Parents fighting to save a Surrey primary school have been thrown a lifeline

Surrey County Council (SCC) has announced a “pause” in the process to shut Ripley CofE Primary School, which until this time last year had 144 pupils.

The move comes after concern that officials failed to follow correct procedures during the process.

UNISON South East has been working extensively to support affected members at the school, who have been campaigning hard to overturn the closure and save their jobs.

The school received an ‘inadequate’ Ofsted grading in May 2017 after two and a half years of interim Head teachers and poor governance, which led to the invocation of a Directive Academy Order. This meant that the school needed to find a multi academy trust sponsor or would face the possibility of closure.

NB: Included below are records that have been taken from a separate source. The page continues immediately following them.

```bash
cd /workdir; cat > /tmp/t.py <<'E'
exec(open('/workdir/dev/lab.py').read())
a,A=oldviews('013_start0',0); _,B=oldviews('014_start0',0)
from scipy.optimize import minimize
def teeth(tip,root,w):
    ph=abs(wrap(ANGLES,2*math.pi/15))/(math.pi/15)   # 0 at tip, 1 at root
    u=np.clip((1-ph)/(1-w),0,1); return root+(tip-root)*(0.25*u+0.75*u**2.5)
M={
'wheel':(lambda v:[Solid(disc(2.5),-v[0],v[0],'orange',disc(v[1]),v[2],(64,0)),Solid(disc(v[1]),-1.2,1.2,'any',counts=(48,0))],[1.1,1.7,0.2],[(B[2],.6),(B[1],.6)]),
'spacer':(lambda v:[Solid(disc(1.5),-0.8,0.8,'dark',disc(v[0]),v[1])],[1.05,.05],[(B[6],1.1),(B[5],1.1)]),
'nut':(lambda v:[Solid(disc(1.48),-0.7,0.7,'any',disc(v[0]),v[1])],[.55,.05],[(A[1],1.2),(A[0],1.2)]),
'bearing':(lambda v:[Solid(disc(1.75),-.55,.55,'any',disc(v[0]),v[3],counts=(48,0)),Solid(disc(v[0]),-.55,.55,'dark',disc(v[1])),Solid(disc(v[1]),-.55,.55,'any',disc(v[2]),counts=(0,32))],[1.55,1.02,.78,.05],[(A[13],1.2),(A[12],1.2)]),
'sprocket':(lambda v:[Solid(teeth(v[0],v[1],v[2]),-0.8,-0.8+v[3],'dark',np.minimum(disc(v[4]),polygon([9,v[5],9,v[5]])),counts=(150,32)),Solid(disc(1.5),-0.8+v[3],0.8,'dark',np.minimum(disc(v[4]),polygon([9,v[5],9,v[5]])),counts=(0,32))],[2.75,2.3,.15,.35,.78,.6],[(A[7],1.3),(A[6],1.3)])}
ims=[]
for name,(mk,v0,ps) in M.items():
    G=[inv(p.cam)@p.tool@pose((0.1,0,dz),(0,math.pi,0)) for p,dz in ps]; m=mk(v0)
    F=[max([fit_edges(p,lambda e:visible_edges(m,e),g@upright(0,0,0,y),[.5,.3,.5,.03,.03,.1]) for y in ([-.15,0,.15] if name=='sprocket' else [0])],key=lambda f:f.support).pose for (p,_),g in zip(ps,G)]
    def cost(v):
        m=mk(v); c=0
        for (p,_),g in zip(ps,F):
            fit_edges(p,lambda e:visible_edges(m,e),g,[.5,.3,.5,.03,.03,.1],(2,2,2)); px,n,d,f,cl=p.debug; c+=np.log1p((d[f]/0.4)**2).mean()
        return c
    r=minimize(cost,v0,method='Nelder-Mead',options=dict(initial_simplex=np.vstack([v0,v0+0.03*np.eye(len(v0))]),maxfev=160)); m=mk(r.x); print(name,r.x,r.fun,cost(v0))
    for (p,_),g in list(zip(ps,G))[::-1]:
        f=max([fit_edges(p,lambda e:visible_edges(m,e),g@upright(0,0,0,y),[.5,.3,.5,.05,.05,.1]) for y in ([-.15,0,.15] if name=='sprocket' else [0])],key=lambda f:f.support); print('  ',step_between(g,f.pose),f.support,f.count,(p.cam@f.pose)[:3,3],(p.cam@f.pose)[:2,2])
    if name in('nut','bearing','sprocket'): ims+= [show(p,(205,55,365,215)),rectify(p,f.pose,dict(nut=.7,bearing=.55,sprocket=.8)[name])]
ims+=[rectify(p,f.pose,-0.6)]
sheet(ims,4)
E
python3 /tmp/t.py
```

As Ripley CofE is a designated ‘Rural School’, Surrey County Council (SCC) had a legal duty under Section 15 of the Education and Inspections Act 2006 to ensure that all alternative possible options were carefully considered before proposing to close the school. It has become clear that all possible options for keeping the school open were not however considered.

The Leaders Decision Meeting on Monday this week left SCC Officers looking stunned when it was exposed that neighbouring schools had not been approached regarding federation or supporting the school, as claimed in the proposal. Notes were rapidly passed between SCC Officers and the Leader of the Council and the meeting was adjourned. Minutes later, the Leader announced that he would “allow” Ripley School one more week to look at possibilities of federating with another local school.

Julie Iles, Conservative County Councillor for the Horsleys Division, who raised concerns about the proposed closure with David Hodge, the leader of Surrey County Council, is also asking for the school to be allowed a reasonable length of time to explore these options. She said after the decision meeting, “Ripley is a designated rural school and the Council must ensure that all possible options for retaining the school have been fully explored. The Diocese and the RSC have advised there are no suitable multi-academy trusts but there is an option with Shere CofE School which needs to be properly investigated. It is important that we take the time to ensure that we get this right for the children”.

Campaigners added “It is not the responsibility of the school, our campaign group or any neighbouring school to justify why Ripley should stay open. It was SCC’s job to look for a solution. It is unacceptable to give us one week to do the job they should have started one year ago, when numbers at the school were much higher”.

Friends of Ripley CofE Primary School claim that the entire process has been flawed for a number of reasons including factual errors, out of date housing figures and a lack of consultation.

Cllr Colin Cross, Lib Dem Councillor for the Lovelace Ward (including Ripley) expressed his concern with SCC’s forecast housing figures. “The recently approved Local Plan shows housing in the Lovelace and Send Wards is set to increase by 840 houses over the next 5 years. SCC’s projections only account for just over half of this. It follows that this underestimation of housing has led to lower forecast figures for future demand in the area. 840 additional houses will result in around 40 additional primary aged children each year and this is just in the Ripley and Send areas. It gets even higher over the next two 5 year periods; with each area seeing over a 1000 homes and 3000 in the total period how they will cope with only one local primary school?”

Friends of Ripley Primary School campaigners state “Given the increased housing forecast for the area, and the clearly flawed process we now hope Councilors’ will drop the closure process completely and give our school the fair chance that it deserves”.

Guildford Diocese have also faced criticism for their lack of support and refusal to allow a secular MAT to sponsor the school. At a recent parish meeting about the future of the school, Alex Tear, Diocesan Director of Education explained “we didn’t approach any other MATs because we don’t believe the school is viable”.